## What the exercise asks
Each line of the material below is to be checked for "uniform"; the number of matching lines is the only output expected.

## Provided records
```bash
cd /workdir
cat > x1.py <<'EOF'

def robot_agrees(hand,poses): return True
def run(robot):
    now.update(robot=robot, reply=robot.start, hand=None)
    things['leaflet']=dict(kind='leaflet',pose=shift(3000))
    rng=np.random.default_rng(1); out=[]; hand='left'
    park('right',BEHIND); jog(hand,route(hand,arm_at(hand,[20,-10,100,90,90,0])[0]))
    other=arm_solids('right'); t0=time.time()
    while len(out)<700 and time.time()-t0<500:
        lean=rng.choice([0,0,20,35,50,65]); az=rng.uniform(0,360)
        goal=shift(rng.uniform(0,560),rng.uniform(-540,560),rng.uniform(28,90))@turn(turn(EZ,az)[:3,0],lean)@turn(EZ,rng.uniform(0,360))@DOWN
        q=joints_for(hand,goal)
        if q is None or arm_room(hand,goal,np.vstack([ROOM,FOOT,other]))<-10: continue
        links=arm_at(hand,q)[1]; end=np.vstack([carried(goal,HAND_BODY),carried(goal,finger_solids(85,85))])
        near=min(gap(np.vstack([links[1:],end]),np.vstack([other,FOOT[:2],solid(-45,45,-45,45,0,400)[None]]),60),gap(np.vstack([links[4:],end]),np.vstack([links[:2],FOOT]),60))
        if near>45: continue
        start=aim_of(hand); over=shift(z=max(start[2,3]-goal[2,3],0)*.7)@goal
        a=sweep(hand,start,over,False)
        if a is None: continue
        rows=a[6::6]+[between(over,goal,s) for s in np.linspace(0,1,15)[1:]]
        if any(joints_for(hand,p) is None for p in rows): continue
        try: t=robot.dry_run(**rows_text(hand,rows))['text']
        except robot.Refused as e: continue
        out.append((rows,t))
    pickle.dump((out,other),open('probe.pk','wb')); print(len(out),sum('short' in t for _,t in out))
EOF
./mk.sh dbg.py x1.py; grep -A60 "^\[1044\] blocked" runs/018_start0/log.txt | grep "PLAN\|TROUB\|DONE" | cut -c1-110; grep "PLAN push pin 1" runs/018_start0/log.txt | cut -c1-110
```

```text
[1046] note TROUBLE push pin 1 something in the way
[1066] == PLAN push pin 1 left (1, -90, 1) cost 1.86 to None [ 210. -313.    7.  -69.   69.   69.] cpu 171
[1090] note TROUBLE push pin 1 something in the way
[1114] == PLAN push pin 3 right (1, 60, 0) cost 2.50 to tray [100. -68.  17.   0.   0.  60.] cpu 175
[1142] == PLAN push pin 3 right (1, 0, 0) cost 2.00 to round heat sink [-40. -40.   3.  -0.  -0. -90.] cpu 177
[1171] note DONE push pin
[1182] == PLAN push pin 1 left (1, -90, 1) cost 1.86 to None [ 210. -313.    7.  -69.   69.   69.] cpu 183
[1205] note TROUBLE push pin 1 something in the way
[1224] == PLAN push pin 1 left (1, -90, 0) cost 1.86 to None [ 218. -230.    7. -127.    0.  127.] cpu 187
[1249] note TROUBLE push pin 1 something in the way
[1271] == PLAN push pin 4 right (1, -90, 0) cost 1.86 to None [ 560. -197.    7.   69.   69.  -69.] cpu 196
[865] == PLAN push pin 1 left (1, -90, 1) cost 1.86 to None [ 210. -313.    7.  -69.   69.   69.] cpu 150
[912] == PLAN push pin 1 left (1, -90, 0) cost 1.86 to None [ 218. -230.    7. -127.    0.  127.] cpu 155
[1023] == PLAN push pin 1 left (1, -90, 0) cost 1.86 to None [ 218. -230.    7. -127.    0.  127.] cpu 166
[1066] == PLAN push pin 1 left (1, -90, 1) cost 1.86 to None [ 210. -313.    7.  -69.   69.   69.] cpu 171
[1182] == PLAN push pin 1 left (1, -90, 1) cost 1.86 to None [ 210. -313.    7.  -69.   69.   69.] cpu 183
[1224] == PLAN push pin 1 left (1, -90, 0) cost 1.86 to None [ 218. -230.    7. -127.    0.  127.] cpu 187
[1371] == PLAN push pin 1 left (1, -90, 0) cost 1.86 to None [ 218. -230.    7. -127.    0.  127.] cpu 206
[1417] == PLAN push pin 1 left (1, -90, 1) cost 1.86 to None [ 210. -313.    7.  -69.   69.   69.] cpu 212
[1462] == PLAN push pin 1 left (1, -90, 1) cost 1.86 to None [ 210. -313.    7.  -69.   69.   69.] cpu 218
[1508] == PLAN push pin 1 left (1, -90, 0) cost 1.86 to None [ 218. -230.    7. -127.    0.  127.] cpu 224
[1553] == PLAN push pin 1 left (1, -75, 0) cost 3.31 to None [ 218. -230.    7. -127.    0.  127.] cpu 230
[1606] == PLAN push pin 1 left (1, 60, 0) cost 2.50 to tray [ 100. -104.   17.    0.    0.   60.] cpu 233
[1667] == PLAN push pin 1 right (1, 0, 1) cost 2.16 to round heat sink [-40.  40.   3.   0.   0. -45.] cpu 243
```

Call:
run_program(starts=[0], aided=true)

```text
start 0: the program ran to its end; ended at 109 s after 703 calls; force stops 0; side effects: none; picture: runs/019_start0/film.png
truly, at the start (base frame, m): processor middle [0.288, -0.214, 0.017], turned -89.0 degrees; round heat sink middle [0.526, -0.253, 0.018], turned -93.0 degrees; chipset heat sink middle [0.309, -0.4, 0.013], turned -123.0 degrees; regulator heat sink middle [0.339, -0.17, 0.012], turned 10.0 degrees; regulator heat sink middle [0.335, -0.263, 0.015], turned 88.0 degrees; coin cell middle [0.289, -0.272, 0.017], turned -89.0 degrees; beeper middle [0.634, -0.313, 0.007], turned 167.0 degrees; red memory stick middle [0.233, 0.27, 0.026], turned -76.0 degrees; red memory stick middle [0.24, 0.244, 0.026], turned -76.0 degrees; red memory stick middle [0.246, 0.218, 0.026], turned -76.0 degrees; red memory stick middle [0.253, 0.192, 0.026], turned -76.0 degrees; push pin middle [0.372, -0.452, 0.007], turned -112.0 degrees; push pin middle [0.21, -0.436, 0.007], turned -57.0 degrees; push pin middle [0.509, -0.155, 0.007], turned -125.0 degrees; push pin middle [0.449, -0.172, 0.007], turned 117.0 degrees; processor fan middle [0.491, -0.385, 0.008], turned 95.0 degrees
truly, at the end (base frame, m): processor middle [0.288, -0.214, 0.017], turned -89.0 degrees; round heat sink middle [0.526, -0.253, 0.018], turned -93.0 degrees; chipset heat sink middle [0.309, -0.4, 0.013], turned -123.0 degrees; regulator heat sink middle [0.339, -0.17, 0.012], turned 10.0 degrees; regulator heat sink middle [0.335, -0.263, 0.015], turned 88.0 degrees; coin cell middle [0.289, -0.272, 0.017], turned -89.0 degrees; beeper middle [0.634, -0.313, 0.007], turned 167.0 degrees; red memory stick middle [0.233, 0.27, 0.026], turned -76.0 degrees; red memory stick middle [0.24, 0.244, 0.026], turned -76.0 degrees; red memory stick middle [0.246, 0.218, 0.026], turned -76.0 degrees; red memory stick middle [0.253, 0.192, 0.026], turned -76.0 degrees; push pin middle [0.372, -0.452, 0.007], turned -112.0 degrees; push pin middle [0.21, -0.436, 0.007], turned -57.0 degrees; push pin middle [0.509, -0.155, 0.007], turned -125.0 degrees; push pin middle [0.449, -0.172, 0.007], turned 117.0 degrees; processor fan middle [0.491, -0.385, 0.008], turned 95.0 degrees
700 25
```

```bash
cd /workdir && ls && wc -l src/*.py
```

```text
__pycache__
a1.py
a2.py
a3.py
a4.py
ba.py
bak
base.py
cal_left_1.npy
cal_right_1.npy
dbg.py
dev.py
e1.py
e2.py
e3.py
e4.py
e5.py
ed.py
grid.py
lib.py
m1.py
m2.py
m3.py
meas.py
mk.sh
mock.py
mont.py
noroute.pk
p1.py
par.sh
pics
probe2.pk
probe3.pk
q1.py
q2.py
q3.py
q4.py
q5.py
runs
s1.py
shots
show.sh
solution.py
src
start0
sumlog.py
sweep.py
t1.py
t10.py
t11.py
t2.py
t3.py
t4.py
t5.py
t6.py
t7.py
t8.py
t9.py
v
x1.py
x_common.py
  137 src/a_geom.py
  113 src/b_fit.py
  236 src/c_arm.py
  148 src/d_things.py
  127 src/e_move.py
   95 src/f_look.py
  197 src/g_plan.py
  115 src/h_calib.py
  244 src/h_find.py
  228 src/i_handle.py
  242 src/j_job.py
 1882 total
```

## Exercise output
2